As shown in Figure 9, under the low activity condition, the last thermal sensation results were relatively similar, but skin temperatures were quite different. Under the high activity condition, the last thermal sensation results were quite different, but skin temperatures were relatively similar. In addition, comparing the results shown in Figure 6 and Figure 7, the increased range of thermal sensation was generally greater than that of thermal comfort, which is in line with the study data of Ozarisoy [9]. The main reason was that under the low activity condition, heat dissipation by the human body could not overcome the influence of low ambient temperature. Therefore, there was an obvious difference in the results for skin temperature, while the results for thermal sensation quickly tended towards steady state and were similar at the last survey time point. Under the high activity condition, the metabolic rate of the human body was higher, and subjects’ clothing insulation was greater. Heat dissipation by the human body played a major role in the change in human skin temperature. Thus, the results for skin temperature quickly tended towards steady state and were similar at the last survey time point, while there was an obvious difference in the results for thermal sensation.

5. Conclusions

This study evaluated human thermal perceptions on temperature up-step in winter. Major conclusions have been obtained.

(1)

The analysis of experiment data showed that: for different temperature up-steps, the results for thermal sensation and skin temperatures reach steady state after 30 min. However, the change in human skin temperature caused by a short-term thermal experience did not disappear completely within 40 min.

(2)

After temperature up-steps, an “overshooting phenomenon” caused by a short-term thermal experience may appear in thermal sensation and thermal comfort, but not in skin temperature.

(3)

The analysis results show that asynchrony exists between psychological and subjective responses. Thermal sensation quickly tended towards steady state under the low activity condition. However, under the high activity condition, the time taken to reach steady state for thermal sensation and skin temperature was almost the same.

(4)

Activity intensity plays an important role in the thermal environment design of buildings, as well as temporary rest spaces with a shelter effect. Under the low activity condition, a temperature up-step change had less influence on thermal sensation, but had a greater influence on skin temperature. Under the high activity condition, a temperature up-step change had a greater influence on thermal sensation, but had less influence on skin temperature.

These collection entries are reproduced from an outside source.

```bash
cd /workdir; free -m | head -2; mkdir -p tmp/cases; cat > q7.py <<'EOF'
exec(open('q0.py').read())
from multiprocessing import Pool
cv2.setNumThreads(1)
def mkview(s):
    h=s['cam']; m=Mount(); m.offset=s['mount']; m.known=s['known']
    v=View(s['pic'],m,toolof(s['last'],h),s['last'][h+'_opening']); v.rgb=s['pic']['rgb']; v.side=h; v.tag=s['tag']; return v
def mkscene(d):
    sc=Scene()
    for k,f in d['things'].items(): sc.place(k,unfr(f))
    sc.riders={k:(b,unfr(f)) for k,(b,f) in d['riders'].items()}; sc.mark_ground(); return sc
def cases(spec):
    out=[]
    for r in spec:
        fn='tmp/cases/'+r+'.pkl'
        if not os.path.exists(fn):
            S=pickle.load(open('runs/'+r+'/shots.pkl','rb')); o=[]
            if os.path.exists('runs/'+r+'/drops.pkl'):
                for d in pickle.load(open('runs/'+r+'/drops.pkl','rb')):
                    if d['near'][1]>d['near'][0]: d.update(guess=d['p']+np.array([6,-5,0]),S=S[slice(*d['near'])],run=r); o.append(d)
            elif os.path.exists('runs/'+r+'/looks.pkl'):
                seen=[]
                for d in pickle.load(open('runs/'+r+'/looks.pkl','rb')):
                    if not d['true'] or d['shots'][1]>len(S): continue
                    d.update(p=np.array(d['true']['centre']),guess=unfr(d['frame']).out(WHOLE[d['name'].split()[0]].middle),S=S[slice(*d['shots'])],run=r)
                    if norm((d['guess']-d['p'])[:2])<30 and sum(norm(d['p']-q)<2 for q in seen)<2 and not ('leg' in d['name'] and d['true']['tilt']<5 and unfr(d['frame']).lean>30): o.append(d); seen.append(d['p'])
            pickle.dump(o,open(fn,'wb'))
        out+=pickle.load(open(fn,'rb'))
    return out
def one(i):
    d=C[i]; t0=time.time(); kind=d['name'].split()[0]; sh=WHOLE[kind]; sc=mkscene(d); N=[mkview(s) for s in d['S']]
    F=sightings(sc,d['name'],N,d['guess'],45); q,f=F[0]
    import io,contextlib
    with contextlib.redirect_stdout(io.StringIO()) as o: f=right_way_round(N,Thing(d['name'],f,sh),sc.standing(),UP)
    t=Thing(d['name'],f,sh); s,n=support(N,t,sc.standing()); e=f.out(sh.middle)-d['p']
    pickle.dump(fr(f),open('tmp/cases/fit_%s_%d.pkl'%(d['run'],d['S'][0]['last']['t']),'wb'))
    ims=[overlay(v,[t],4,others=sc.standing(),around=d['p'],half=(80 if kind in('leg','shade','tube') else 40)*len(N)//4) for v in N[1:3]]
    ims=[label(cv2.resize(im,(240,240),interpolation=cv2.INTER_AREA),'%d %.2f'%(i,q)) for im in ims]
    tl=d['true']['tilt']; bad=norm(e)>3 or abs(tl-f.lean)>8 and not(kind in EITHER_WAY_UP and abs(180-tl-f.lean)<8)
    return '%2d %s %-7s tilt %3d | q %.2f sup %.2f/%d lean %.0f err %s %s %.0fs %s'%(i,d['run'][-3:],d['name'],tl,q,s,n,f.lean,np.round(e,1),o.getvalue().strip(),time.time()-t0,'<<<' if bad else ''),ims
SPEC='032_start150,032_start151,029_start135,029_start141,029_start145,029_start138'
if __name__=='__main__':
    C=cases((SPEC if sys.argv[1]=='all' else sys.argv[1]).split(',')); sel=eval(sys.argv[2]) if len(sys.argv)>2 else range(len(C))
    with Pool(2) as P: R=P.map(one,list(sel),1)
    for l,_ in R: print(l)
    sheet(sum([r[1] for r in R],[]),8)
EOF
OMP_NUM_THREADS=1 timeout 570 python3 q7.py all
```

Comparing with previous studies, in this paper, the human response to temperature up-step under different activity intensities has been quantitatively analyzed. This study can provide some theoretical achievements for the thermal environment design of a temporary rest space to meet different activity needs, which will improve the experience of outdoor activities (especially work and sports) in winter. In spite of the significant research findings of this study, there are still some limitations. First, the human subjects in this study are in the age range of 21–25. Since the age of human subjects may affect metabolic activities, and further affect human thermal perception and skin temperature, future investigations must involve some older subjects to extend the scope of this study. Latent class models may be an effective method to study human thermal perception of different populations. In addition, since the goal of this study is to provide protection for outdoor activities, outdoor field tests will be carried out, and the results for human thermal perception will be studied in the future. Furthermore, to enhance the application value of this study, the effect of temperature up-step on human thermal perception in other climate zones should also be considered in the future.